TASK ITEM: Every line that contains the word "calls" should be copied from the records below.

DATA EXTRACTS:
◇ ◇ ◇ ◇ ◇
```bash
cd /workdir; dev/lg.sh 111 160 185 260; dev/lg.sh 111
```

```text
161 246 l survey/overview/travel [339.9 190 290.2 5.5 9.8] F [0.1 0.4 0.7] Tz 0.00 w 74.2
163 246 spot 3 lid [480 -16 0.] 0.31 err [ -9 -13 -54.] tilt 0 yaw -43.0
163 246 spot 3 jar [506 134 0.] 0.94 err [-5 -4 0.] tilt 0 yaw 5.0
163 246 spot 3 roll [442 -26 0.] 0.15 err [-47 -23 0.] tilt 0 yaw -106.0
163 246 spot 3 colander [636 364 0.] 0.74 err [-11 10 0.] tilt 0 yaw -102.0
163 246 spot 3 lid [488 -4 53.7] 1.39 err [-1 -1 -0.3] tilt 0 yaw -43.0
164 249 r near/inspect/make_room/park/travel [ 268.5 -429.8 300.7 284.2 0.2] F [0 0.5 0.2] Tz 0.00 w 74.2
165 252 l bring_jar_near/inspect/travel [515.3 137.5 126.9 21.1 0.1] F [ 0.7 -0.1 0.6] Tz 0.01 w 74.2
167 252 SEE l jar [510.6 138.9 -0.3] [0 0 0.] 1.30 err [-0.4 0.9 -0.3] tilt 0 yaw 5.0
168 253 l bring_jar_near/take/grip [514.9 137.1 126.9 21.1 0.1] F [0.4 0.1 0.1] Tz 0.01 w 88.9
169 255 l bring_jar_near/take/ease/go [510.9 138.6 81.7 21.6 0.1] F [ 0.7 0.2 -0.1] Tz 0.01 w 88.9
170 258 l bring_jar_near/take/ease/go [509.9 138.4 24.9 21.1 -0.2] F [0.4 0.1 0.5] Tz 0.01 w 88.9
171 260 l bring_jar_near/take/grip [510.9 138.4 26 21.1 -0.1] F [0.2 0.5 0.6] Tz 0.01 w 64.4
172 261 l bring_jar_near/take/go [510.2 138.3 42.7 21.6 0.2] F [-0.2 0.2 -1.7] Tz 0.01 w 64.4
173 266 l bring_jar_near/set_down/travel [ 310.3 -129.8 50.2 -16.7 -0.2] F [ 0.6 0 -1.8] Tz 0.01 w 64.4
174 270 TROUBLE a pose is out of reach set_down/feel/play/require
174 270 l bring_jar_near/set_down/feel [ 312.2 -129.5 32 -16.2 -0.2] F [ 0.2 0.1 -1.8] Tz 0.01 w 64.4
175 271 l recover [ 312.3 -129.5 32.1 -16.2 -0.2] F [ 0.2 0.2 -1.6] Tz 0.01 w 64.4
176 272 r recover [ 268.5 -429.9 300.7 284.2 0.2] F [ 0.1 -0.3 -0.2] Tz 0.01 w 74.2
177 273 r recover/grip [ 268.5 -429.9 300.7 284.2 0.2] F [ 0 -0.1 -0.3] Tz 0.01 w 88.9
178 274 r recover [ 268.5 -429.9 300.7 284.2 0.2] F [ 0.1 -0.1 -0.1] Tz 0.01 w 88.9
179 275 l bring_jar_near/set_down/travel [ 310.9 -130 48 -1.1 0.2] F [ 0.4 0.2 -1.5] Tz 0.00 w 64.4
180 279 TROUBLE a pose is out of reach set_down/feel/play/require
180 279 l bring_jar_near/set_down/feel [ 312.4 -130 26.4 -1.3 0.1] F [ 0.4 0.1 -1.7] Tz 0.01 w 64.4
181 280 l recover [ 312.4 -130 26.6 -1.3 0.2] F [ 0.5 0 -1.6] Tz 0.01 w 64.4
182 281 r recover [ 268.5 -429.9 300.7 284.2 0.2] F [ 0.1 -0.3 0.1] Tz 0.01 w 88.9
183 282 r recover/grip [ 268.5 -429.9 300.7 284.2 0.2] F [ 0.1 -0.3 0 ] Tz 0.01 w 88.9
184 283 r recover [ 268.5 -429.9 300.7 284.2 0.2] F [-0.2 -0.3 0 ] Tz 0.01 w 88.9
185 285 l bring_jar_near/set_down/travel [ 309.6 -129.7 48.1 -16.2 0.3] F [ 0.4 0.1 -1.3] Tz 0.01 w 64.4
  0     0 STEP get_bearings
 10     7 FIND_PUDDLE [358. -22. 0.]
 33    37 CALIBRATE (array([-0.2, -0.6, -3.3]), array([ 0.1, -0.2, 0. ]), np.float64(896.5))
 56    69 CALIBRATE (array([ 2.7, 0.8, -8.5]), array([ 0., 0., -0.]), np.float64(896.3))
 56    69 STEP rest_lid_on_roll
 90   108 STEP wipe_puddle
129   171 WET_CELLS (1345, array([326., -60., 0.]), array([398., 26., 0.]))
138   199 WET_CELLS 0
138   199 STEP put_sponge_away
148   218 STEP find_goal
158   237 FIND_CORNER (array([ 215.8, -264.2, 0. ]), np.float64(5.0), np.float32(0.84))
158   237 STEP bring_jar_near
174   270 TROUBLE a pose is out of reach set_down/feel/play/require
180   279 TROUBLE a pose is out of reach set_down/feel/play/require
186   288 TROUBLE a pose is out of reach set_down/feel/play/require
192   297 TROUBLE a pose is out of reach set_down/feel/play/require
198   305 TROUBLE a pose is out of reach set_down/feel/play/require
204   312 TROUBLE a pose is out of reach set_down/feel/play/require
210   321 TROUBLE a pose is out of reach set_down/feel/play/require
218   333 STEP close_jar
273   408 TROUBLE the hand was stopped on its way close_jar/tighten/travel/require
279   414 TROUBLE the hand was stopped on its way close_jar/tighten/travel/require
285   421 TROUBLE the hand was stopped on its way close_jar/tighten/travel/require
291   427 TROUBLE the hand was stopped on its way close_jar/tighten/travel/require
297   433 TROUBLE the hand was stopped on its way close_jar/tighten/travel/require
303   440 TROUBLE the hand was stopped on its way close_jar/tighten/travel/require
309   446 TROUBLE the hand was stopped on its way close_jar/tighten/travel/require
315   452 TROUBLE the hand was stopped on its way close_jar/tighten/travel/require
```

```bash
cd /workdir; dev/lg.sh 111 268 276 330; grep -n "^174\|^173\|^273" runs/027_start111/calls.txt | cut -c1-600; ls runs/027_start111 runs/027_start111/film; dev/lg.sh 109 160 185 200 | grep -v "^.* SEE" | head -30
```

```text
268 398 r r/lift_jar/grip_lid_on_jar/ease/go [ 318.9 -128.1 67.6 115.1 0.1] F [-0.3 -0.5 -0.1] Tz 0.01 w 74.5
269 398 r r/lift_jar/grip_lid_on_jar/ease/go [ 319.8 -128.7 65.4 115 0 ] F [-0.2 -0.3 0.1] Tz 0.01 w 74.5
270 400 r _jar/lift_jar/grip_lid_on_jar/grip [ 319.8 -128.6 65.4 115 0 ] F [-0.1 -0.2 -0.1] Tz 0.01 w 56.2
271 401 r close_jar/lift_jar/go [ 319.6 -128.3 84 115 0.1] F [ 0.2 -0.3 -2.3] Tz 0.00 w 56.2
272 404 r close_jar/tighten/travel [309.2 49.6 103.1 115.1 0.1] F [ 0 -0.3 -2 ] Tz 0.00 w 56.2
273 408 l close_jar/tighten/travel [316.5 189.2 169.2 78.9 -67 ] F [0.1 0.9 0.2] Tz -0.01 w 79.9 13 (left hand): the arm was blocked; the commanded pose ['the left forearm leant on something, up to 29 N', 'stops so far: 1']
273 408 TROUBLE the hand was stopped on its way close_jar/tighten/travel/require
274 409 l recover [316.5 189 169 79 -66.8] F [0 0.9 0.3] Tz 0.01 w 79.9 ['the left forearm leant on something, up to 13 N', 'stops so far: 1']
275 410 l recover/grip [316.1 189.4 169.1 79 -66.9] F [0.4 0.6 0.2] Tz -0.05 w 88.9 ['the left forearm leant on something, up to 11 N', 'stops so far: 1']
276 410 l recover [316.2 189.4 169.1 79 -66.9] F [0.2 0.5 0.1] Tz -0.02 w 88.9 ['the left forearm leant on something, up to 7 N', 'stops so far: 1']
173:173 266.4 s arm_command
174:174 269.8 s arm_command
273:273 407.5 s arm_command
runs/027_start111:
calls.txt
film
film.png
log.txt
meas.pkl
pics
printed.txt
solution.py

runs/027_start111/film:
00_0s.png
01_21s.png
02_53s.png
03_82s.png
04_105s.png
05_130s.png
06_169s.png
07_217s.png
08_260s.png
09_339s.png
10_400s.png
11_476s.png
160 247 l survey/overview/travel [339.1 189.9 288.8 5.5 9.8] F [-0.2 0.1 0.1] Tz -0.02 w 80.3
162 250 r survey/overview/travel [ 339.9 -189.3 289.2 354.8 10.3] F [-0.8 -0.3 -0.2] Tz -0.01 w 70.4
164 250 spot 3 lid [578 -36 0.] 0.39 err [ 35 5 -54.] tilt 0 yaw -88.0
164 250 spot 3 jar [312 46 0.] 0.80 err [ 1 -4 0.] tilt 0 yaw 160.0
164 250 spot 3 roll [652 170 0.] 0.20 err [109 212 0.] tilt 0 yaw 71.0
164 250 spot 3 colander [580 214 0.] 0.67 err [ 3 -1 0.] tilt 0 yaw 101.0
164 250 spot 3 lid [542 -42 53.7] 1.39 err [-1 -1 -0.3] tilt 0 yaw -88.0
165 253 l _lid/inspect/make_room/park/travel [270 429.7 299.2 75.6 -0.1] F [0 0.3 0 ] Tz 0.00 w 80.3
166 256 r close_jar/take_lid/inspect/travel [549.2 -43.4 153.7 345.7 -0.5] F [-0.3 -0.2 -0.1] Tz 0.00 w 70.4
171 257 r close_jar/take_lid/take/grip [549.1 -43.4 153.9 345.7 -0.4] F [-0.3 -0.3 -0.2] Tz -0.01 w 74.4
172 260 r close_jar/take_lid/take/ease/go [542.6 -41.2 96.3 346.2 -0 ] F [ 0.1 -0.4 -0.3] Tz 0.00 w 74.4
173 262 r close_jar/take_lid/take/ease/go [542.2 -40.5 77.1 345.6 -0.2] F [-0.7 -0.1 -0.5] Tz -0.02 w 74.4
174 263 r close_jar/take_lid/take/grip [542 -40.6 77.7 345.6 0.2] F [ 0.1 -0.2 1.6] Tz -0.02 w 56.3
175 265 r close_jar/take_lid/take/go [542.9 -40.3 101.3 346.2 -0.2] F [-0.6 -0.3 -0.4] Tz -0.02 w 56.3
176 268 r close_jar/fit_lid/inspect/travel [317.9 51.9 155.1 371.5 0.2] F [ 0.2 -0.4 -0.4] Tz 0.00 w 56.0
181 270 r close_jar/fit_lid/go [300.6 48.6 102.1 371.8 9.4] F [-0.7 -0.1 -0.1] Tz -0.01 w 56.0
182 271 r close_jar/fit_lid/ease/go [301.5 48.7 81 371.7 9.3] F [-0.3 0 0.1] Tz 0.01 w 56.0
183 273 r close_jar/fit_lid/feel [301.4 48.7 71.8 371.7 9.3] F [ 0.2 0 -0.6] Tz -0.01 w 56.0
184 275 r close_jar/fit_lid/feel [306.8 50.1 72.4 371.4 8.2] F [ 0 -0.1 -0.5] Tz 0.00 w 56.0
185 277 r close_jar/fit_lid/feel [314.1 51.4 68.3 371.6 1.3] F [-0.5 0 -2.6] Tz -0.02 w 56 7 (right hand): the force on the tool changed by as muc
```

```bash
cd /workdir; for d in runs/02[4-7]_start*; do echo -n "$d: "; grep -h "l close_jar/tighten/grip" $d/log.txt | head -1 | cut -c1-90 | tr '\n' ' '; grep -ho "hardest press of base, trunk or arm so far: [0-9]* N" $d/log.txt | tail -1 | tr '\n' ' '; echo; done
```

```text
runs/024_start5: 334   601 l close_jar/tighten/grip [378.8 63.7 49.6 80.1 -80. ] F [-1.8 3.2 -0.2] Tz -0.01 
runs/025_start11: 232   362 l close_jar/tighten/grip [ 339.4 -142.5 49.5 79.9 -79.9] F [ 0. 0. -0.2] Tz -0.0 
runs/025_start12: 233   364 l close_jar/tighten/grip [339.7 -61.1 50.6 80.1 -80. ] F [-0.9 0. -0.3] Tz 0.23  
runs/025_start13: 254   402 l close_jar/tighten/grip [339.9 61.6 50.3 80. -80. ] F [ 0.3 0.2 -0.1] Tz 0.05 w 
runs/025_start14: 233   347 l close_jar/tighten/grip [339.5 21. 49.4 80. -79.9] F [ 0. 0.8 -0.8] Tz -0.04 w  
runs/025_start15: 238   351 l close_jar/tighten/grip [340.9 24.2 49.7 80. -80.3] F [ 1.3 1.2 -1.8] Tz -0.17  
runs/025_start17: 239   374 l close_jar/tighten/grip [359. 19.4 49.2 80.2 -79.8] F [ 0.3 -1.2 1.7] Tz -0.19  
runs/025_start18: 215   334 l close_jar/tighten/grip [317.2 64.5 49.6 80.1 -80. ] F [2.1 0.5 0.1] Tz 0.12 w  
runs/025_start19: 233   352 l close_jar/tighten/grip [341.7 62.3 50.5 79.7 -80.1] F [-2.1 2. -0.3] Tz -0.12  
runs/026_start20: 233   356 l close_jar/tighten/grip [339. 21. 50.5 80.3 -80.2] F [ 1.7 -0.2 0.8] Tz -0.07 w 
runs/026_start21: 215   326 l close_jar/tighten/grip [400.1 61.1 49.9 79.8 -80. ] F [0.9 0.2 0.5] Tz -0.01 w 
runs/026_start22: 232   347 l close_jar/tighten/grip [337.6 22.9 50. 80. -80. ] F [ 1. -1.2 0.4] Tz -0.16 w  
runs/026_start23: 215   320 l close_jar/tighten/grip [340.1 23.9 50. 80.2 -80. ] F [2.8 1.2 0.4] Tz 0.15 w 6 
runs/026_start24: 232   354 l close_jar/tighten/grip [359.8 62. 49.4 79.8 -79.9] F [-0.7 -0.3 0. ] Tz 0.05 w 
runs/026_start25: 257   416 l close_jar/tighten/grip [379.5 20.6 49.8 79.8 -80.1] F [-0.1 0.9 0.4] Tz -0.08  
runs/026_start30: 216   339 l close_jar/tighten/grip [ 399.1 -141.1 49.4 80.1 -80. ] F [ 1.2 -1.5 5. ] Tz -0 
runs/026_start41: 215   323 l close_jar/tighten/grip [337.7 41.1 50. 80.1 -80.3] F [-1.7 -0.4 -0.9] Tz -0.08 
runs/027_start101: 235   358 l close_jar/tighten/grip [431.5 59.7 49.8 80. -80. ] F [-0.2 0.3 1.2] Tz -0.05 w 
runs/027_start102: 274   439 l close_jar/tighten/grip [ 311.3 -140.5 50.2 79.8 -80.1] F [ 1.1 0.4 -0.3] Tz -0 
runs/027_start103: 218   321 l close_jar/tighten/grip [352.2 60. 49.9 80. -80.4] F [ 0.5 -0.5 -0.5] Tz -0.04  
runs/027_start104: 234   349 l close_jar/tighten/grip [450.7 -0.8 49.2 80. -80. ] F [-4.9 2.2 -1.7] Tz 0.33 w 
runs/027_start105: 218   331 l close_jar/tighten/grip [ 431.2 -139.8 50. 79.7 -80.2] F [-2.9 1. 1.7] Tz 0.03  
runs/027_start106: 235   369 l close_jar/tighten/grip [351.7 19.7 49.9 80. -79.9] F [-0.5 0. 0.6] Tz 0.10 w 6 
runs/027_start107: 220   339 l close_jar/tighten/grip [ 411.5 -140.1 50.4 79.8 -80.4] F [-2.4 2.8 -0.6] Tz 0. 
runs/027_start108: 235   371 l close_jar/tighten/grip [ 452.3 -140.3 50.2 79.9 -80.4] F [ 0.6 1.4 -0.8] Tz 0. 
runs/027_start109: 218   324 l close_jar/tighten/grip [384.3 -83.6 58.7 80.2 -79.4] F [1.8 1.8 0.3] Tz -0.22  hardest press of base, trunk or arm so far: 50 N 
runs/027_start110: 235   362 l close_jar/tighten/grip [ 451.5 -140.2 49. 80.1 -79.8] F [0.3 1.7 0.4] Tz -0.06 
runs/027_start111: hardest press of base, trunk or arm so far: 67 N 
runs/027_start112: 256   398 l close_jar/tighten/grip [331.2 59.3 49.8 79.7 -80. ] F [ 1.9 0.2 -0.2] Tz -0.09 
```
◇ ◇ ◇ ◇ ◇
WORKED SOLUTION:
cd /workdir; dev/lg.sh 111 268 276 330; grep -n "^174\|^173\|^273" runs/027_start111/calls.txt | cut -c1-600; ls runs/027_start111 runs/027_start111/film; dev/lg.sh 109 160 185 200 | grep -v "^.* SEE" | head -30
calls.txt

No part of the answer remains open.